Their creation of a medley of “cheese-free cheeses” includes Brie. In addition to nationwide shipments, they distribute their delicious cheeses to food stores from California to New York.
Check online to find the nearest store to you. Alternatively, you can drop by their deli in the Minneapolis area.
How to Find Out if Cheese Contains Vegetarian Rennet
The Food and Drug Administration does not expect cheesemakers to state the type of rennet they’ve used.
On the other hand, rennet from animal chymosin or rennet is typically called “traditional rennet” on cheese labels.
If the cheesemaker has gone the extra mile to procure plant-based rennet, they’ll likely advertise it on their cheese labeling.
Plant-based rennet is typically described as “thistle rennet,” “vegetarian rennet,” or “plant rennet.”
To be safe, consider buying your cheese from a reputable cheesemonger.
They should be experienced in advising you on the Brie not made from animal chymosin or rennet.

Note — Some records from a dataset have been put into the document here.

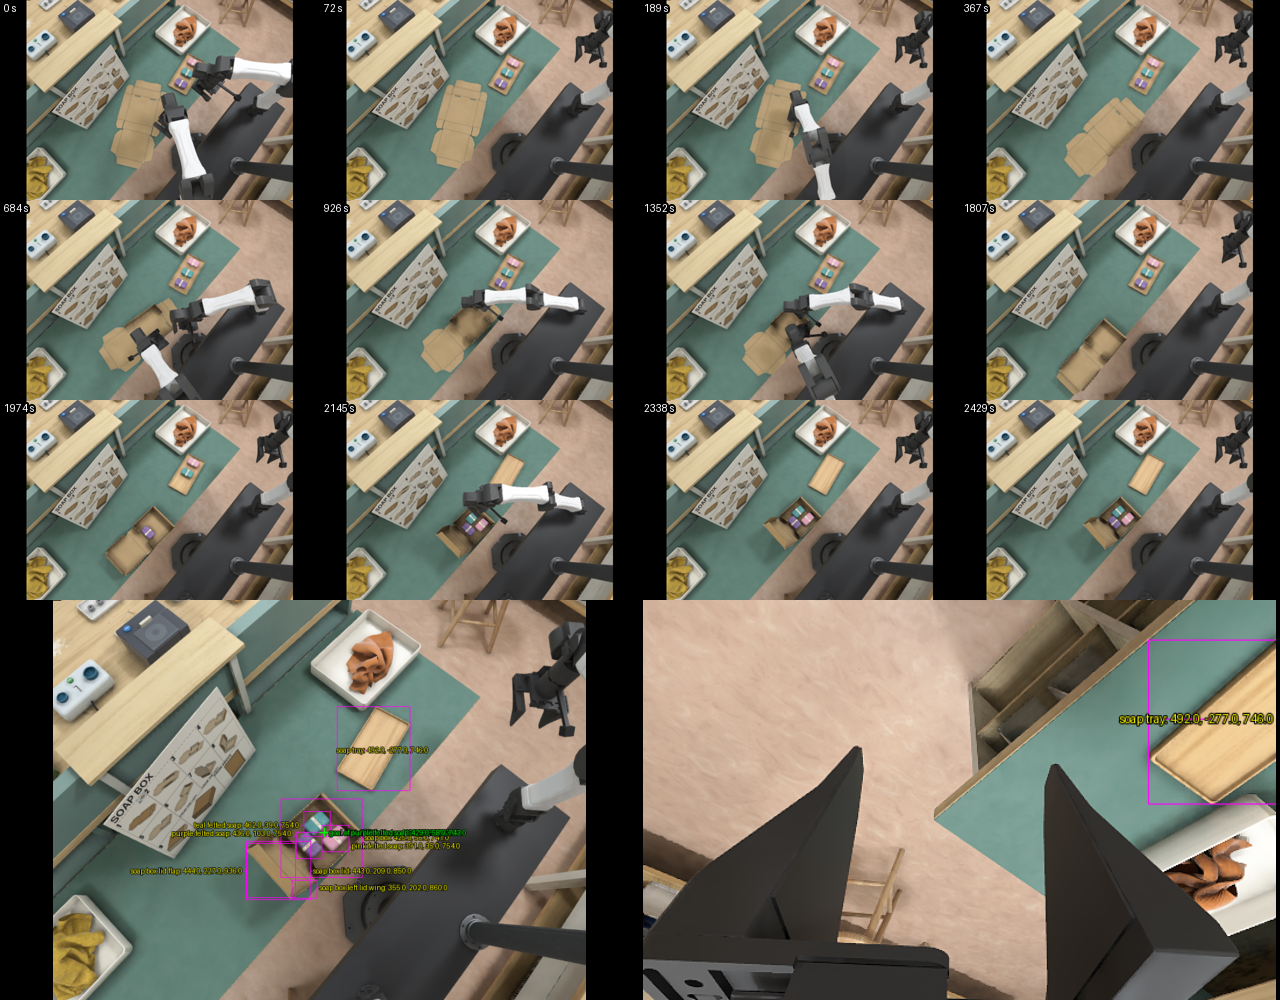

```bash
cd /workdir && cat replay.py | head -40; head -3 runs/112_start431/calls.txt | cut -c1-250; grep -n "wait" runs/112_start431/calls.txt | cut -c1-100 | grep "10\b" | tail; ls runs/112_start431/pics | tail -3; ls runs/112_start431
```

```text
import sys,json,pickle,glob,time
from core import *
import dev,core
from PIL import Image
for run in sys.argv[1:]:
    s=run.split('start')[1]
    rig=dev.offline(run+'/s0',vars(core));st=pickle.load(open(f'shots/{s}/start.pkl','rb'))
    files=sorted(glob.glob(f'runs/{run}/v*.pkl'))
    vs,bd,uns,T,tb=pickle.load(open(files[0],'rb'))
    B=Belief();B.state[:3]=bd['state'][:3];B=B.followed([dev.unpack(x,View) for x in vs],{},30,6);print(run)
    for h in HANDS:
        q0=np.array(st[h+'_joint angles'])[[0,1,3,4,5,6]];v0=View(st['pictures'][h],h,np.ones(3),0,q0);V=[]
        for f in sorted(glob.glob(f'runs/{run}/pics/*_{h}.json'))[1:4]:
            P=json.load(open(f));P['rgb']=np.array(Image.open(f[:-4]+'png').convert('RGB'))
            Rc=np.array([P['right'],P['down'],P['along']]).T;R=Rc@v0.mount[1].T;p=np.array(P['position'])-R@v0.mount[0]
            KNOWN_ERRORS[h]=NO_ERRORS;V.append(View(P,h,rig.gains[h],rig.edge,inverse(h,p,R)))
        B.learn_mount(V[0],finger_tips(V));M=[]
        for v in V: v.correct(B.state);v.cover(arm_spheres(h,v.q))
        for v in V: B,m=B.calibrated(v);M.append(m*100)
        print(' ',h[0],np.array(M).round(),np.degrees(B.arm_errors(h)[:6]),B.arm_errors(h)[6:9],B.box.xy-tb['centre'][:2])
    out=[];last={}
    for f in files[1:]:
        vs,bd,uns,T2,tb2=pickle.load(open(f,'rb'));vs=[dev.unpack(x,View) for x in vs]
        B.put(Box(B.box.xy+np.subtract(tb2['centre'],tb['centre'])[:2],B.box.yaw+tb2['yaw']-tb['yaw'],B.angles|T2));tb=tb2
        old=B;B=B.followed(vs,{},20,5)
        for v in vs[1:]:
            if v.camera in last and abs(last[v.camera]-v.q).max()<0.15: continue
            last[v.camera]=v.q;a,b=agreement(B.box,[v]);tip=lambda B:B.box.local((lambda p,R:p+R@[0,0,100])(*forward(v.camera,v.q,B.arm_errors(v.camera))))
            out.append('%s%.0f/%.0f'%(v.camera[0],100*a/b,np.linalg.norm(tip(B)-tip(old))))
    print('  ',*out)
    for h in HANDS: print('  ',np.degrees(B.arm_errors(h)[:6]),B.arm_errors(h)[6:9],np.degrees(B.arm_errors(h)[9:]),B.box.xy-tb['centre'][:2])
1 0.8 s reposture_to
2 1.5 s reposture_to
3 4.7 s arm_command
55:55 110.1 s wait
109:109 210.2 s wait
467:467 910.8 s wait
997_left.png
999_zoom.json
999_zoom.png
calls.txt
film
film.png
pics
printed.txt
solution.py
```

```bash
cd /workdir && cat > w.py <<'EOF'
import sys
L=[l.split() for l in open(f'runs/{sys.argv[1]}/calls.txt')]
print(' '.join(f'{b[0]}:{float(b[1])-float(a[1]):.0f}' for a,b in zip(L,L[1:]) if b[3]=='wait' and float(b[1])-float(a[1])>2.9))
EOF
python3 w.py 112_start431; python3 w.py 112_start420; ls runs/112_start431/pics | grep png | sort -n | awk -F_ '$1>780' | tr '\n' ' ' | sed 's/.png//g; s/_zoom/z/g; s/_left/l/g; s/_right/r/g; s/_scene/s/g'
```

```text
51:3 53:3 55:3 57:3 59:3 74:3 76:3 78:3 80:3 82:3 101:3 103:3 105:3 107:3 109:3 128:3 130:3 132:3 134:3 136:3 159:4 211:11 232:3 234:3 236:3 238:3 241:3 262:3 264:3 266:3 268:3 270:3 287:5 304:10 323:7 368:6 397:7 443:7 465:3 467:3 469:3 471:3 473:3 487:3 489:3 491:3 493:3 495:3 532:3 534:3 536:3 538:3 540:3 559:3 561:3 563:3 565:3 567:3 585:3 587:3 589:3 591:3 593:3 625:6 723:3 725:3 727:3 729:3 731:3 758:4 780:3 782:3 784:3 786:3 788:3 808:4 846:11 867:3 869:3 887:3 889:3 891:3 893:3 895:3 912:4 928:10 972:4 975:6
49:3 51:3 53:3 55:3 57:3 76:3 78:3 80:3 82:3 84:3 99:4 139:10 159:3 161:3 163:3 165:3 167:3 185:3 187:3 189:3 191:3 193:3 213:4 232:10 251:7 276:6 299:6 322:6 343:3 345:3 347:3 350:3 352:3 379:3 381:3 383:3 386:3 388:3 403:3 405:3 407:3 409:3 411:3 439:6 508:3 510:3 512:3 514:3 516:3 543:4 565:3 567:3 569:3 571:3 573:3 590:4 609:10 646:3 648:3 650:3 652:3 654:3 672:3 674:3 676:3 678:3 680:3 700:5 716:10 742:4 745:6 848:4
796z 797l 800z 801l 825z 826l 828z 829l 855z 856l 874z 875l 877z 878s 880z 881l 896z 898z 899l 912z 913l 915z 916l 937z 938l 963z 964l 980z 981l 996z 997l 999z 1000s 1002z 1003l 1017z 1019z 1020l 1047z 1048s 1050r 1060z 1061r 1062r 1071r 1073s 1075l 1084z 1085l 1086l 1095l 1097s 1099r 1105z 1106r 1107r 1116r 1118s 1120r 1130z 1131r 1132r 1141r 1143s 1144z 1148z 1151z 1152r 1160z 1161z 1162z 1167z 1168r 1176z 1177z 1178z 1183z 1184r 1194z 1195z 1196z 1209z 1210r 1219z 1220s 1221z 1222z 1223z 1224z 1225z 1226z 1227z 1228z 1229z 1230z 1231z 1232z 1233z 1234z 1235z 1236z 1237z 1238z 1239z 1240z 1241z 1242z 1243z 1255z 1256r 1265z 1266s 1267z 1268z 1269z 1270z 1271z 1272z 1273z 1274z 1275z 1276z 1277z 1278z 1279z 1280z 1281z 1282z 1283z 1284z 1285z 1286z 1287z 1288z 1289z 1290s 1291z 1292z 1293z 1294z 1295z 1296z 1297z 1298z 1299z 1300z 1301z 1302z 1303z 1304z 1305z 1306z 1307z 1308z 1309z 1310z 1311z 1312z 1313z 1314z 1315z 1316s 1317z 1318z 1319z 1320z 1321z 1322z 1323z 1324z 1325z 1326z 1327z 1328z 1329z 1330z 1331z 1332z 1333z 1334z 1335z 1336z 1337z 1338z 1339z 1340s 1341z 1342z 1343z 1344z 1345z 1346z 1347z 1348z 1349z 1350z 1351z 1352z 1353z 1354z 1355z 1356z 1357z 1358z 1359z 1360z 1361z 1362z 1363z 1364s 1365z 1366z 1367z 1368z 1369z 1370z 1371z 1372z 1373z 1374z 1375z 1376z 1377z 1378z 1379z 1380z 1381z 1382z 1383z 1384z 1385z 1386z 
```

Brie is a soft-ripened French cheese. Its delectable smooth and creamy melt-in-your-mouth texture makes it a delicacy among cheese lovers.
Today, we’ve found that the good news is Brie can be made as a non-vegetarian and vegetarian cheese.
Unfortunately, traditional Brie uses animal-based rennet, making it unsuitable for vegetarians.
The genetically engineered version of rennet, microbial rennet, is where new chymosin enzymes are essentially grown and purified.
But using this type of rennet can produce an unpleasant flavor and is rare.
However, there is a plant-based brie where the rennet is taken from cardoon thistle, nettles, or artichokes.
This version is becoming quite popular as vegetarian food alternatives become more widespread.